What happens when money “never stinks”?

| July 23, 2012 | 0 Comments

Boris Johnson is the upper-class mayor of London. A former school mate of prime minister David Cameron, he’s considered a likable buffoon who might some day go on to lead the country. Here’s an excerpt from a recent interview with the Financial Times in which he discussed the impact of the Olympic Games.

The mayor will be spending much of his time during the games seeking immediate investment returns during what he calls a “schmoozathon” of international investors. They will be shown a scale model of London “with flashing lights of all the opportunity areas”.

A chance to flog off bits of London, then? “A great chance to show our wares,” is how he puts it.

And is he happy to press the flesh with anyone, even business people of dubious reputation? “As the Emperor Vespasian said when he taxed the urinals outside the Colosseum, ‘pecunia non olet’ [money does not stink] is our view when it comes to attracting [investment] – within reason.”

Money doesn’t stink, and suitability is an afterthought. Is this the unofficial motto of the world’s financial capital?
Johnson has always defended the importance of London’s financial sector. It’s a pragmatic stance for the steward of an economy that’s extremely reliant on financial services. Here’s what he wrote to a Guardian columnist in 2010:

You want a “more diversified” London economy. This may or may not be a good thing, but I am not sure how you achieve it. The financial services industry contributes about 9% of GDP, and every job in the sector is estimated to add £117,000 to the London economy.

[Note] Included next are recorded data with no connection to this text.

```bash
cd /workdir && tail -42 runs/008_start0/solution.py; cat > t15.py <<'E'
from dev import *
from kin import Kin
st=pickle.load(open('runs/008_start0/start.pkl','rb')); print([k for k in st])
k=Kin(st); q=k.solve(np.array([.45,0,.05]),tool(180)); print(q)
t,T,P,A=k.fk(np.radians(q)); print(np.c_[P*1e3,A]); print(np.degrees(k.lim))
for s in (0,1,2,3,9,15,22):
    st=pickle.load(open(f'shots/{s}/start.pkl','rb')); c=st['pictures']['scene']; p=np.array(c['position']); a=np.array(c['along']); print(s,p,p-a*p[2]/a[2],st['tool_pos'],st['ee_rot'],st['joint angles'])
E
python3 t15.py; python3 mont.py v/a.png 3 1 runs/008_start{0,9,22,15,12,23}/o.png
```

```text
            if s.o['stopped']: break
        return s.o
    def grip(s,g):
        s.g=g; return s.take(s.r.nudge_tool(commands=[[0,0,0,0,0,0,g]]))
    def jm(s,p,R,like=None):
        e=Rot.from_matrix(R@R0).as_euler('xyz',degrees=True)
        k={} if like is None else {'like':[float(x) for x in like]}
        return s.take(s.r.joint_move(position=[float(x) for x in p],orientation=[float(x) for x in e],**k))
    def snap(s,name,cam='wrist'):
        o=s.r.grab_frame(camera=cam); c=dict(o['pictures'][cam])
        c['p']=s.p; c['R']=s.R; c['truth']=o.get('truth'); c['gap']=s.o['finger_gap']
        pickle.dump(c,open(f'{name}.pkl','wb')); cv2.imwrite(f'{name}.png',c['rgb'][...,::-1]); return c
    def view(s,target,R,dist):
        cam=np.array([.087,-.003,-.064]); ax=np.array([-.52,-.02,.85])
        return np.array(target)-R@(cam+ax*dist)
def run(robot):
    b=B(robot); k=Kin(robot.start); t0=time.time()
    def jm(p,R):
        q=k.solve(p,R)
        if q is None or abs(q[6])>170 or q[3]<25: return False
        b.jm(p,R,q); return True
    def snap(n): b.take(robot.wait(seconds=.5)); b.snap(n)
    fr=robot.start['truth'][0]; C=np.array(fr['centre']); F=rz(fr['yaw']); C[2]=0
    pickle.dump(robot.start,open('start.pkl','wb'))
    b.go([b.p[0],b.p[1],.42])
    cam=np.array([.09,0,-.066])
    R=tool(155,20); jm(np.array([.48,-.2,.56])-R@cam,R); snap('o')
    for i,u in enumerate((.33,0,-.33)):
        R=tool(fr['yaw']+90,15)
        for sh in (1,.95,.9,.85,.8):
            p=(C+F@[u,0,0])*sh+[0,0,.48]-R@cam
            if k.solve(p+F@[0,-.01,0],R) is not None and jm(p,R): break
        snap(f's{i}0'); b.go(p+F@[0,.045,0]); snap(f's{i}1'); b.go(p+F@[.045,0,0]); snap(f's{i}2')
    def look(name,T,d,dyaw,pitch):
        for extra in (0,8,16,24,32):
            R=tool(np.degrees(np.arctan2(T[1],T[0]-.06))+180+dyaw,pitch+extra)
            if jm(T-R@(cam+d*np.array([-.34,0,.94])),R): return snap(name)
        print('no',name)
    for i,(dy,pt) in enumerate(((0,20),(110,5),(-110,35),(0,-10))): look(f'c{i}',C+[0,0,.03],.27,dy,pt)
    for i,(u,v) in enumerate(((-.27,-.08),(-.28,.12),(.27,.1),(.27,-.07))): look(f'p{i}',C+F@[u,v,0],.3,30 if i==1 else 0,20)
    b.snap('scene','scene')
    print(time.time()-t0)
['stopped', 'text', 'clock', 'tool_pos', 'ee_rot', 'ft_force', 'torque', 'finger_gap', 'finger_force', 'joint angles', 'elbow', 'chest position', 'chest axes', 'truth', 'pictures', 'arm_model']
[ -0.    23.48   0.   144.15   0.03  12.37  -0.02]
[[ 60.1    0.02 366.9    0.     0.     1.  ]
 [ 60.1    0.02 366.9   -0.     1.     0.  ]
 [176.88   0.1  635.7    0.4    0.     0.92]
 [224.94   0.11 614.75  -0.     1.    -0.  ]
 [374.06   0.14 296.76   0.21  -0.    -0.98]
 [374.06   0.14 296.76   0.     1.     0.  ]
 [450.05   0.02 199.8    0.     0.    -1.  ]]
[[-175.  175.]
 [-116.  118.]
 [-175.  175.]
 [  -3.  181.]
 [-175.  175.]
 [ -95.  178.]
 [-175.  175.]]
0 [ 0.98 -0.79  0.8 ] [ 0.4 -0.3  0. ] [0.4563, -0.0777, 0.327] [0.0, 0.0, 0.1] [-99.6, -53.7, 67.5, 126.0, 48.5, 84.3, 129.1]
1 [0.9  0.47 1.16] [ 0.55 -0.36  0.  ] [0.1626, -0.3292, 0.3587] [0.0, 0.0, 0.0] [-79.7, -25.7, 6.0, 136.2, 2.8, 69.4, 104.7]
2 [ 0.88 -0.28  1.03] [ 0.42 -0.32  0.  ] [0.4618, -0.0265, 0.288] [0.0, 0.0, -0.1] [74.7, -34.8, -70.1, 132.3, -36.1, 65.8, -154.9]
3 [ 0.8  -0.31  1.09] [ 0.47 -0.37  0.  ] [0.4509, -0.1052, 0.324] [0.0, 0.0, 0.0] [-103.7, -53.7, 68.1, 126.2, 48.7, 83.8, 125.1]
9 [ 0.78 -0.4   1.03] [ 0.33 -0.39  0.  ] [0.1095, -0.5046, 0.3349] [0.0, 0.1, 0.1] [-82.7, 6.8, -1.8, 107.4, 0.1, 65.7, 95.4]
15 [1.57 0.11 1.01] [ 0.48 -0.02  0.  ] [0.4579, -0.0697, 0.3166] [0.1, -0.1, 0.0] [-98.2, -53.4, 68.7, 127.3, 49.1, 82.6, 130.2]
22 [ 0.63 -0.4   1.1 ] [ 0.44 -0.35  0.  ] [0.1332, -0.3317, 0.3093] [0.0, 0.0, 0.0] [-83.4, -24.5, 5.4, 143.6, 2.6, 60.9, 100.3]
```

The taxes generated by the hedge funds and private equity alone are enough to pay for 200,000 nurses or 165,000 teachers or the entire Olympic budget. How else are you going to find that money [...]?

Yet one can’t deny that London has also had a leading role in many of the most recent financial scandals. These include:
  • LIBOR collusion. The London Interbank Offered Rate, now at the heart of an $800 trillion scandal, was born in Britain and is managed by the British Bankers Association.
  • The London Whale. Former JP Morgan Chase trader Bruno Iksil, responsible for the bank’s $5.8 billion trading loss, operated out of London.
  • The fall of Lehman Brothers. Lehman’s London subsidiary used an accounting gimmick that was illegal in the US in order to disguise its weak financial position until the bitter end.
  • The implosion of AIG. AIG’s downfall was caused by a unit called AIG Financial Products…headquartered in London.
London has been a beacon to the financial industry ever since Margaret Thatcher’s Big Bang deregulation drive in the 1980s. Until that point its capital markets had been losing ground to foreign competition. The Big Bang loosened restrictions and made the city more attractive to financial institutions from all over the world. It certainly succeeded, but perhaps a little too well.
With new regulations in the aftermath of the financial crisis it remains to be seen whether London will retain its competitive edge. Some say that financial institutions will continue to shop for the lightest touch regulatory regime, and that Asia is primed to be the next center for regulatory arbitrage. Here’s hoping that authorities there will have a better sense of smell.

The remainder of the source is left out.